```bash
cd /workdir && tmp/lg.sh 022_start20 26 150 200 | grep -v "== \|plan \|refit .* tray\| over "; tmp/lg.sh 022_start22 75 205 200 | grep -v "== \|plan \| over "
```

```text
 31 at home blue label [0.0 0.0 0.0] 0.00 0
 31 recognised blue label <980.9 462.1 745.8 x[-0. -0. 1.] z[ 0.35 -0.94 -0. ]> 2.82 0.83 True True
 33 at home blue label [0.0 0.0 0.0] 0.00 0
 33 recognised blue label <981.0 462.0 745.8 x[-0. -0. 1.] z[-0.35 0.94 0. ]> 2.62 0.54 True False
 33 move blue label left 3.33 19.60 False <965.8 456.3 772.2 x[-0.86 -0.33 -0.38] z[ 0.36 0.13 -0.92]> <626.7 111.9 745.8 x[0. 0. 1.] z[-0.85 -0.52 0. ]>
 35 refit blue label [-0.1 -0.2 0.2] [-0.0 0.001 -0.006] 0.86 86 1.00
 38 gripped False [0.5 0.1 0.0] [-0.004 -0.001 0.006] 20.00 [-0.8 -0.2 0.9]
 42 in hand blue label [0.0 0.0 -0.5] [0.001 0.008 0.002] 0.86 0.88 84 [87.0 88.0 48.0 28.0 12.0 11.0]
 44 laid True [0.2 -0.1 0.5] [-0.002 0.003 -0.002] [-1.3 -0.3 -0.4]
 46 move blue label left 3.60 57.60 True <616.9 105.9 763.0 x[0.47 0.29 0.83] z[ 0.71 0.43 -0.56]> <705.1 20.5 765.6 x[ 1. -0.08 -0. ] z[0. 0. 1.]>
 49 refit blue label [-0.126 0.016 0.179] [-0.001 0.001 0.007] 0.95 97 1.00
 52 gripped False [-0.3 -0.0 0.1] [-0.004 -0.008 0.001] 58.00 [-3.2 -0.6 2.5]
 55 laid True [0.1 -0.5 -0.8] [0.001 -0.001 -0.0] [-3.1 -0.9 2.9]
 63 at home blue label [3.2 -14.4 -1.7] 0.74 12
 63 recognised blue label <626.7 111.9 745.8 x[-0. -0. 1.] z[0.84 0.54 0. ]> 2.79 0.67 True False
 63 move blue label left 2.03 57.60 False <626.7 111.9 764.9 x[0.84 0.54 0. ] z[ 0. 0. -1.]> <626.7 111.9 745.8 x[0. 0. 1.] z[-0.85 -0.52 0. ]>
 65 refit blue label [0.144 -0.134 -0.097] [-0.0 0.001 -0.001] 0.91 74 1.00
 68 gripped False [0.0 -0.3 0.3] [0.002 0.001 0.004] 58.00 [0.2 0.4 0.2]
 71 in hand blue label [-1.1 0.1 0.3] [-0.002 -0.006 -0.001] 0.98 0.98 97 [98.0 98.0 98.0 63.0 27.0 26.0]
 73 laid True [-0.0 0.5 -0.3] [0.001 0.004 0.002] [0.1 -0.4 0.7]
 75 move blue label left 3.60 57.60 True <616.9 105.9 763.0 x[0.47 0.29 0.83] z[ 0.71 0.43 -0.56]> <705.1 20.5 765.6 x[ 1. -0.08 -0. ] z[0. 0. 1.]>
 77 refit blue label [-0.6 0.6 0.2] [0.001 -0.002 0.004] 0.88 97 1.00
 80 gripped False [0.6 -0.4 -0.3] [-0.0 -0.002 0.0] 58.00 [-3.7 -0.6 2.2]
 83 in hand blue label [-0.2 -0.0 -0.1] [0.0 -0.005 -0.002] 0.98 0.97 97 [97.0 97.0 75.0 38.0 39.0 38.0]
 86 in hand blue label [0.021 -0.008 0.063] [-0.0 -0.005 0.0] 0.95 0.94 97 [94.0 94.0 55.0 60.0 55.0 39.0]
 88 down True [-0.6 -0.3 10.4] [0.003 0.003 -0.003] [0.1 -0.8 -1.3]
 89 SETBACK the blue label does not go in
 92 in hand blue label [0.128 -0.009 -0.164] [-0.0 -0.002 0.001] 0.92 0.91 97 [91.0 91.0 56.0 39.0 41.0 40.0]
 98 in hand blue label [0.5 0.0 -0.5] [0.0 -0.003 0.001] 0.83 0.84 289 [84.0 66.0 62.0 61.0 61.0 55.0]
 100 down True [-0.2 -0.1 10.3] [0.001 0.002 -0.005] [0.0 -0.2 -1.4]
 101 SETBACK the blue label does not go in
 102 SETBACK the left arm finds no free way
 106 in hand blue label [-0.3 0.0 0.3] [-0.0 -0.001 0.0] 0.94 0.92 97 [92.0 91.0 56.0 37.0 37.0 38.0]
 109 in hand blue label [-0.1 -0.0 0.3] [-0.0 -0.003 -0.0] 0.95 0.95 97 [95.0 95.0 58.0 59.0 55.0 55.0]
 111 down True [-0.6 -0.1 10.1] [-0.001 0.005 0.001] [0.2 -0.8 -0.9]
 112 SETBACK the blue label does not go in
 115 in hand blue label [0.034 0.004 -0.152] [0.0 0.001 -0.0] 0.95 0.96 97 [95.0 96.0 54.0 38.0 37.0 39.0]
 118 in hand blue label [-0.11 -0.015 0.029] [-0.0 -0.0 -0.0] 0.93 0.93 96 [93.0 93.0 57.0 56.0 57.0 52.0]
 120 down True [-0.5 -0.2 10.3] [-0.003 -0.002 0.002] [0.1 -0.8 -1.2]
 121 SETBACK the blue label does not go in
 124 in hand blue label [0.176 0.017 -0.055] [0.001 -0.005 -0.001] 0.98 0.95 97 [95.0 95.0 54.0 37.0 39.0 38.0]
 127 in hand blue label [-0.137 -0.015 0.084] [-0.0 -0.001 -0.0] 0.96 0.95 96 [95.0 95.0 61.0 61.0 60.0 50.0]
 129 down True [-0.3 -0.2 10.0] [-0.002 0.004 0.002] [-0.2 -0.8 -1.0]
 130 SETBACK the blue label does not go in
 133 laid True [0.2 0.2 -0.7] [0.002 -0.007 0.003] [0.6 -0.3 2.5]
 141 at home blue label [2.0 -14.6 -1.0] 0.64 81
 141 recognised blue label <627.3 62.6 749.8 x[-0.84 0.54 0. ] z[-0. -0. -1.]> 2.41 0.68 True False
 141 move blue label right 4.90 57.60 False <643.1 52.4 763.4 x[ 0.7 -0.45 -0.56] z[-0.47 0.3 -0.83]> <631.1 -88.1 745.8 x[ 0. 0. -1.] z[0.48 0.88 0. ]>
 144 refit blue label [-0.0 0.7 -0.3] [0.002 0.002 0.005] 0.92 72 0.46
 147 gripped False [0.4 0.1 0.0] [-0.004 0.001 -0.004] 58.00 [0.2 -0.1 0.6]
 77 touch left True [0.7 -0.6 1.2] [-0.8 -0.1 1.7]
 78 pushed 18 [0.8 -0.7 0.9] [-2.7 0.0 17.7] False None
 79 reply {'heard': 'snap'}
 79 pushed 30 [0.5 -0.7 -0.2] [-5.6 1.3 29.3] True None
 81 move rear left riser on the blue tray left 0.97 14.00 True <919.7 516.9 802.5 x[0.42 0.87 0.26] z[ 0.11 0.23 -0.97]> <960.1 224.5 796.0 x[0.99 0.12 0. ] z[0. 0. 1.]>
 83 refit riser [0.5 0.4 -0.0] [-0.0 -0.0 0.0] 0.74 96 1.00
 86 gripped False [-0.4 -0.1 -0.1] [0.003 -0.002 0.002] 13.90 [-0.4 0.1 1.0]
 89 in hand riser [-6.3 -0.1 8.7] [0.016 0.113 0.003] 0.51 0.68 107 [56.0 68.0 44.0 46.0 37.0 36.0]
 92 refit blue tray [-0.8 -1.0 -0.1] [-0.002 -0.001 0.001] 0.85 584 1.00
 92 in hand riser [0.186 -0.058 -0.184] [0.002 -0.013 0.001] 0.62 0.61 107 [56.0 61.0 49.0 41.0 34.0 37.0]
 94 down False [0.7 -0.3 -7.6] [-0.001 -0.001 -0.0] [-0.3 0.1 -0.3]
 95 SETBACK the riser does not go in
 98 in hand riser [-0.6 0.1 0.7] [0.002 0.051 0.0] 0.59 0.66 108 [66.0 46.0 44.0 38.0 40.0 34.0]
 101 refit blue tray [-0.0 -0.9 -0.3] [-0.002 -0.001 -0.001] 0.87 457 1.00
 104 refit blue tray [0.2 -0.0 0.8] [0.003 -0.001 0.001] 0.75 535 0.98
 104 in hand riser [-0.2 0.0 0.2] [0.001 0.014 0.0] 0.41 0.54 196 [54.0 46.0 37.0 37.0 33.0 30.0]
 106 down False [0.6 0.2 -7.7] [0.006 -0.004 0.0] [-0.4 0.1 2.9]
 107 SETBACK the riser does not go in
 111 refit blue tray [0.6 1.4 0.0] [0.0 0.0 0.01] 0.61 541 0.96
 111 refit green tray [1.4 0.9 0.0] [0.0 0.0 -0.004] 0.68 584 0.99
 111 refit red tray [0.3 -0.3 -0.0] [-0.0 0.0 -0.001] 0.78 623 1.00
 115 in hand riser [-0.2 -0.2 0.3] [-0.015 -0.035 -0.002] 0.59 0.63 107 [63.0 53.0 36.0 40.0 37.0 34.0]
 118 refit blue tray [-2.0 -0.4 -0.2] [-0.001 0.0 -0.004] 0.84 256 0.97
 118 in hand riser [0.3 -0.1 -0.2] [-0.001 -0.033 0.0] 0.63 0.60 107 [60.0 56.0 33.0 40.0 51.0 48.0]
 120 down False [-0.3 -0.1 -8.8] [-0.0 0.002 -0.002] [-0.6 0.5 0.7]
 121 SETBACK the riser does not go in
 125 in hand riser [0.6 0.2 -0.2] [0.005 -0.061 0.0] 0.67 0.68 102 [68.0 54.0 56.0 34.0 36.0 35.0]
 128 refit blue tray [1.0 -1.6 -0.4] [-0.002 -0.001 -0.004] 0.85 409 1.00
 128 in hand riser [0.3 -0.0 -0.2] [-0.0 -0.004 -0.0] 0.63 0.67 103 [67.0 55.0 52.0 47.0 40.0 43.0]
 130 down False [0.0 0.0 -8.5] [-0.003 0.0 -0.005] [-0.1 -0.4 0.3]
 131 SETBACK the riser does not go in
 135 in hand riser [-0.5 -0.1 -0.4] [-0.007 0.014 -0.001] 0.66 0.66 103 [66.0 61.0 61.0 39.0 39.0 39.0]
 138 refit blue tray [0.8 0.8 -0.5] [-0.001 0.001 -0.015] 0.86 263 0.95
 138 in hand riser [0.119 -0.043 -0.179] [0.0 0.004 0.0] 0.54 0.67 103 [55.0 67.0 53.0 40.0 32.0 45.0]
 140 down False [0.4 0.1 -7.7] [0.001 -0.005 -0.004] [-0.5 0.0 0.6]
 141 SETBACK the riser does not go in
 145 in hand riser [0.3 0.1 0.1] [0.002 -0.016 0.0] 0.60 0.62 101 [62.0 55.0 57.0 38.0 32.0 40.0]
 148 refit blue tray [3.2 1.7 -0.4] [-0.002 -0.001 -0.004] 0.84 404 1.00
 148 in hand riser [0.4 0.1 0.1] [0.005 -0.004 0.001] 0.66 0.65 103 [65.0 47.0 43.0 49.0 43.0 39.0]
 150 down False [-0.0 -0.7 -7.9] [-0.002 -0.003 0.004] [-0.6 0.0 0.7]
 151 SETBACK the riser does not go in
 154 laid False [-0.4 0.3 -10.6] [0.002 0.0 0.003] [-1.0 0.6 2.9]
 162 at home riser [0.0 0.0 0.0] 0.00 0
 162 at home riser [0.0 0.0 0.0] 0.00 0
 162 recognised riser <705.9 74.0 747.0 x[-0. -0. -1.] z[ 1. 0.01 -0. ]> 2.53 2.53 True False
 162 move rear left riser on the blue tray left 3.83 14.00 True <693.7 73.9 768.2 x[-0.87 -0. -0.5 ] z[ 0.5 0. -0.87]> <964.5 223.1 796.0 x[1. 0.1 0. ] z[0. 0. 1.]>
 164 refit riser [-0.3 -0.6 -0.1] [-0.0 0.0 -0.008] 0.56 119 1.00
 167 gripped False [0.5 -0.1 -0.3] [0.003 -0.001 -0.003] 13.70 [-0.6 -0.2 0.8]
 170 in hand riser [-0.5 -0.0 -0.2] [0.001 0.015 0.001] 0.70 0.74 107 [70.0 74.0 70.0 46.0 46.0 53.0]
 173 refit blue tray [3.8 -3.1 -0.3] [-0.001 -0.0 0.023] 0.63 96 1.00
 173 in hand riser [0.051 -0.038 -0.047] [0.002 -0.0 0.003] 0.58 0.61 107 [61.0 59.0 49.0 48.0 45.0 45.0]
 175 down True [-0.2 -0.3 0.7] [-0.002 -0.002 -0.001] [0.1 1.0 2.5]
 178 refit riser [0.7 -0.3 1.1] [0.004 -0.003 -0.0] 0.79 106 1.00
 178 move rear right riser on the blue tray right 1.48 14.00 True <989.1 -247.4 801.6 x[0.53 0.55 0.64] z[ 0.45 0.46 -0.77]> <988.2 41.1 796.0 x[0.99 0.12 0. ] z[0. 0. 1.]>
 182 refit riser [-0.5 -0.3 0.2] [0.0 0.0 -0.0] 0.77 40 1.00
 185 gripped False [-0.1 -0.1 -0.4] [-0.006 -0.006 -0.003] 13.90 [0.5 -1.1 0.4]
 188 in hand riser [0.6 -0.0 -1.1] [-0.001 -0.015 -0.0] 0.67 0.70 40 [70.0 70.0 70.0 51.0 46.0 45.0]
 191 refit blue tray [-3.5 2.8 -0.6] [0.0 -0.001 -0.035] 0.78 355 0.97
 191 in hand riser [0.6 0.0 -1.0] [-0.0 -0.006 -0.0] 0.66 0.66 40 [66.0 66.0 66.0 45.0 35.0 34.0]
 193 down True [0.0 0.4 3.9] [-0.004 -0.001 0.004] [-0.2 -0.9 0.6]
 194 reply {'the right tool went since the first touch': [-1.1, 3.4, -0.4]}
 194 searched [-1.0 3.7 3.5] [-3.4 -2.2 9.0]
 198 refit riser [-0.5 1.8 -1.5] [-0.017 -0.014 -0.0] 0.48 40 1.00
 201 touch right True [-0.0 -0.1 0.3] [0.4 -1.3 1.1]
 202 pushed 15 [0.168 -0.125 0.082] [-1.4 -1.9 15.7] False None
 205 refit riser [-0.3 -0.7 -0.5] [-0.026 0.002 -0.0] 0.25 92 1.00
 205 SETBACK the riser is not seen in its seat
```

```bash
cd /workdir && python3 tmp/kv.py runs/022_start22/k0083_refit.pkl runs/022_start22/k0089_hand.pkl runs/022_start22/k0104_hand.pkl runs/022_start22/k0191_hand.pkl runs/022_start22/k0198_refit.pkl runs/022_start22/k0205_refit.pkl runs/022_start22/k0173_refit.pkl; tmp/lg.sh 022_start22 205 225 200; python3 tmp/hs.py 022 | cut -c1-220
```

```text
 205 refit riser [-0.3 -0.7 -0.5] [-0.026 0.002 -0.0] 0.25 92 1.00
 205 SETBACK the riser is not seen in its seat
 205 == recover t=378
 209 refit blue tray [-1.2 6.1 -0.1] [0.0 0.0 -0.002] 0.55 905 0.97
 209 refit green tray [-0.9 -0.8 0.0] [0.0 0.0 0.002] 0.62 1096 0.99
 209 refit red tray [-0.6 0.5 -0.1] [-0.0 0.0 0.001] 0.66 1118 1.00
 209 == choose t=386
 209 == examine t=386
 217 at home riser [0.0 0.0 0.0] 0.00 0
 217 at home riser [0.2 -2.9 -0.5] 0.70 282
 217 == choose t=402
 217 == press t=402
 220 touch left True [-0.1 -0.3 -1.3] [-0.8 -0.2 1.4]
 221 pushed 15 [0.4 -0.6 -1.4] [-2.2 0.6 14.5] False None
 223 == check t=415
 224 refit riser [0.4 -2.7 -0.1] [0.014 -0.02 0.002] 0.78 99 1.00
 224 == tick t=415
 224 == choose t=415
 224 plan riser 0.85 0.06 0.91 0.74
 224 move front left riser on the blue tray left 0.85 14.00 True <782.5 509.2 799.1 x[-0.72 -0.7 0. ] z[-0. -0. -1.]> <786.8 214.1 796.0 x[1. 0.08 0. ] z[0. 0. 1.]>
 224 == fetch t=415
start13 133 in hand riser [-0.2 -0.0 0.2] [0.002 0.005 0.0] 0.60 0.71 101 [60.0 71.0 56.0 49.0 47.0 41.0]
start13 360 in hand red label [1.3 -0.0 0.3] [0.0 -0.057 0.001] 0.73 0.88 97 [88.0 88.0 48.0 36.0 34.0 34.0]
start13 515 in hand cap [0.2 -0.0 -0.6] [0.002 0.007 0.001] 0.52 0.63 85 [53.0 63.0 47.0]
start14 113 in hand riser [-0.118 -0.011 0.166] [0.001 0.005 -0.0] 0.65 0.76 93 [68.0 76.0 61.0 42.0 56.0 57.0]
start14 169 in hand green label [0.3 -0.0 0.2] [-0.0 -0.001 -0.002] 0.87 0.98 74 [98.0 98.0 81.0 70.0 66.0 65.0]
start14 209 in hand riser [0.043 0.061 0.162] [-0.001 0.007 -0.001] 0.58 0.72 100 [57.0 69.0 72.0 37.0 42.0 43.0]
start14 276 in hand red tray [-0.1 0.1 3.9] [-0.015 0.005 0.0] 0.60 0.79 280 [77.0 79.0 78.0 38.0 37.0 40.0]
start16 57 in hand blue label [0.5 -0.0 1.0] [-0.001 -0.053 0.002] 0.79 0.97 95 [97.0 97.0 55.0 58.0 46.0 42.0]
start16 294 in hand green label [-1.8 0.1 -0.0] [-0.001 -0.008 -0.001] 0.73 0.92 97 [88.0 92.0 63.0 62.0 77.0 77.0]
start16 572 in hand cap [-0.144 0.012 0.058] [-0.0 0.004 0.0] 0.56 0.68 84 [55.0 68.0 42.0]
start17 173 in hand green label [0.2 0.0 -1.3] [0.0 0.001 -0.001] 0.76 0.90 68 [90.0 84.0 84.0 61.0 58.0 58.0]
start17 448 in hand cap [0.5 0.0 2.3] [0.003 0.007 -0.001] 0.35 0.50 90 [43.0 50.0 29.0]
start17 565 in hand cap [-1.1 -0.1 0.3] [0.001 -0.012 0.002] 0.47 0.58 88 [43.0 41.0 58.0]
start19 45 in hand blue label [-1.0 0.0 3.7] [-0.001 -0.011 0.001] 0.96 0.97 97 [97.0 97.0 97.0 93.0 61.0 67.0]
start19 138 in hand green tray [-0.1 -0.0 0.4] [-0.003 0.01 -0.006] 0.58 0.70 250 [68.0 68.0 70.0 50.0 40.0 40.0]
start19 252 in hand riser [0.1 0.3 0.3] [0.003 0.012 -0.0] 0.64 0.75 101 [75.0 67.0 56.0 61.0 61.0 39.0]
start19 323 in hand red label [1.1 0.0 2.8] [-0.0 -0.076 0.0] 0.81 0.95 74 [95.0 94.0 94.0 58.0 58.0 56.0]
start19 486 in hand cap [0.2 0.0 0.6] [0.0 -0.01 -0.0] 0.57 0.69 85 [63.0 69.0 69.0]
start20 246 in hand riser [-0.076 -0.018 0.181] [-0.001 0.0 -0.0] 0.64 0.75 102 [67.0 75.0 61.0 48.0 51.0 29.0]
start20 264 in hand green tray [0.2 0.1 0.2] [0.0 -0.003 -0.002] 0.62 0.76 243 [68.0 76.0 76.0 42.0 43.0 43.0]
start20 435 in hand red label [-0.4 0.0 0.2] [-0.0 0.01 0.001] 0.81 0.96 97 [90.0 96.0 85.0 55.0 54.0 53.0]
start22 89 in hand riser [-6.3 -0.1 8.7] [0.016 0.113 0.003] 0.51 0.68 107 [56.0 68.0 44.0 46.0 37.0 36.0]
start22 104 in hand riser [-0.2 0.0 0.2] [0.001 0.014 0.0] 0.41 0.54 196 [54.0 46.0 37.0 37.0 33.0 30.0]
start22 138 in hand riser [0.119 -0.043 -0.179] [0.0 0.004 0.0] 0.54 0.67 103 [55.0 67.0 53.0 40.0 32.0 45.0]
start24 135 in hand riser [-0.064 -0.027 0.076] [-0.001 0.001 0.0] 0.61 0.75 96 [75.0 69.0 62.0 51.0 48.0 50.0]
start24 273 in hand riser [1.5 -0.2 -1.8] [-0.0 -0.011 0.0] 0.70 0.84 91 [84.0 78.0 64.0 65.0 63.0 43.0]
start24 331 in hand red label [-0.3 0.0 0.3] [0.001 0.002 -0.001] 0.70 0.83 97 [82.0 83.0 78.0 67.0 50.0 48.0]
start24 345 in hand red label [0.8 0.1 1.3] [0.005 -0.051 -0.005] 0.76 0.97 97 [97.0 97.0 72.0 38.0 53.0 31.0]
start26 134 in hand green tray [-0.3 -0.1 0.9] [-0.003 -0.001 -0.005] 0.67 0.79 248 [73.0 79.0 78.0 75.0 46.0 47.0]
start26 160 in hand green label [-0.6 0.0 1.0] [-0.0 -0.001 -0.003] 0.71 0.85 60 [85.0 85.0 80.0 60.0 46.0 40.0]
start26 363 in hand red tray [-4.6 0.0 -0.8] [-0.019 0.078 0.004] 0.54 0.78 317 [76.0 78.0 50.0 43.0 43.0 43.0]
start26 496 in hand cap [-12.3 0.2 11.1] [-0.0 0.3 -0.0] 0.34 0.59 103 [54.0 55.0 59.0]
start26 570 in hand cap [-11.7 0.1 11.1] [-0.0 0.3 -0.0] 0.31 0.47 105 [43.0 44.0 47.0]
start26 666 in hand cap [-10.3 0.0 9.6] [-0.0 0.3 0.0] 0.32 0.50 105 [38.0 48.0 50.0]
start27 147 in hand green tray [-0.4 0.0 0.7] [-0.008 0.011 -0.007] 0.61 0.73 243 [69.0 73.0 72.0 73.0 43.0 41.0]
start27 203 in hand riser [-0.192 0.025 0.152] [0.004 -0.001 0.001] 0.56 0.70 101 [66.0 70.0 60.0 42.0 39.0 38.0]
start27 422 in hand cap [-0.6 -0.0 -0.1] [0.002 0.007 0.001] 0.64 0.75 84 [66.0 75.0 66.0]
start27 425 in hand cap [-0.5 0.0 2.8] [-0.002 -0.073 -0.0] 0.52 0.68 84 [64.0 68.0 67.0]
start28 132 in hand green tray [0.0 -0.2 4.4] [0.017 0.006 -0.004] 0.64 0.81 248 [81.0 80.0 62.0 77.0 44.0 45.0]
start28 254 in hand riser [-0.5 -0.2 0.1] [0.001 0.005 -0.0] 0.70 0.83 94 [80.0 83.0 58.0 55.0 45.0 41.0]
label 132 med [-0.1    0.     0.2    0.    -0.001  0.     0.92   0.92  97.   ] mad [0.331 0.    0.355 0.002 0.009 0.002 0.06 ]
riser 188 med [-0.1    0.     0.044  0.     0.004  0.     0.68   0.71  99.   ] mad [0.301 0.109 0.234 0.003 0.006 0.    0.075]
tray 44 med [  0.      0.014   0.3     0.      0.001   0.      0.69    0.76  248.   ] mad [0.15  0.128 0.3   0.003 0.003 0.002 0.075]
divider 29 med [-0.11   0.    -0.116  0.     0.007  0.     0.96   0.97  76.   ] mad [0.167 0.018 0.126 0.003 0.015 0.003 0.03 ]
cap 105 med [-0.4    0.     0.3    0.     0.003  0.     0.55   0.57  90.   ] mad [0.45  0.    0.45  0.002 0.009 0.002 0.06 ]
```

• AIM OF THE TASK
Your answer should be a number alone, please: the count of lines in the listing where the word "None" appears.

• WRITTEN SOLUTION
4